On my way back to Sydney I had a few days stopover in Vietnam – Ho Chi Minh City. Such a different place to really anywhere else I know (mind you, I don’t know that many places). First day in Vietnam, just a few days from home, is when I was relieved of my camera and my phone. Crap, crap, crap! And double-crap that with the camera went the photos from the nice time in Austria that I’d not yet transferred to my PC. Grrr! I suppose it could have been worse – I still had my laptop, my passport, drivers licence, credit card, etc. But still… grrr! Made the hours spent walking around taking photos of nearby traffic and building and stuff that first day seem like such a massive waste, too. So I didn’t do much the second day, nursing a hangover and sulking over the loss, but went on day trips to see some interesting stuff the last two days.

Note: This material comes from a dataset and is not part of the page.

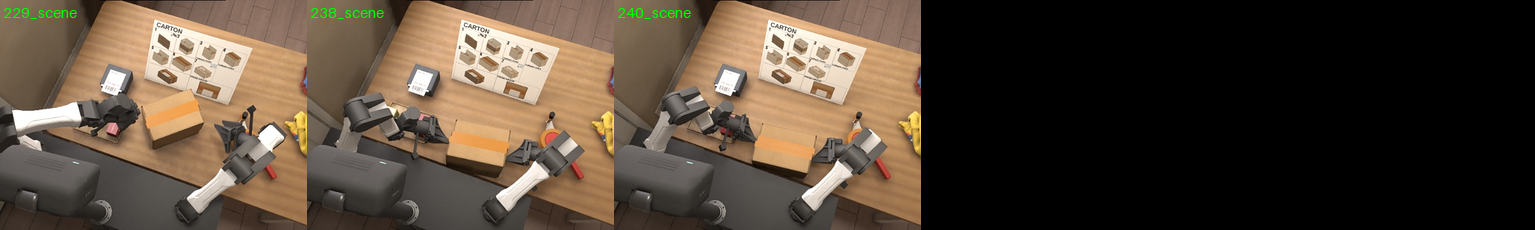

A day trip to the Mekong Delta, a visit to the Ku Chi Tunnels, and a ceremony (prayer session?) at the Cao Dai Temple – architecturally/decoratively quite trippy, with things like the “divine eye” in windows.

Of course, with a flight to catch in the evening after coming back from a day trip, there was a massive traffic jam, and we were held up for something like an hour… an hour I didn’t have to burn. Stress.. level.. rising… Talk of perhaps getting off the bus and finding a motorbike taxi to take me back to my hotel – something that scared me just a bit more than a little. In the end a mad rush for the airport – the hotel staff had collected my things together for me in preparation and arranged a taxi. That taxi ride to the airport was the wildest ride I can think of: I almost couldn’t look as we thread our way through crazy amounts of traffic – sometimes oncoming! – at a speed that I could not in all conscience recommend as safe for the conditions. This is normal, apparently, in Ho Chi Minh. What was important is that I did, against the odds, make my flight, and I was on my way home.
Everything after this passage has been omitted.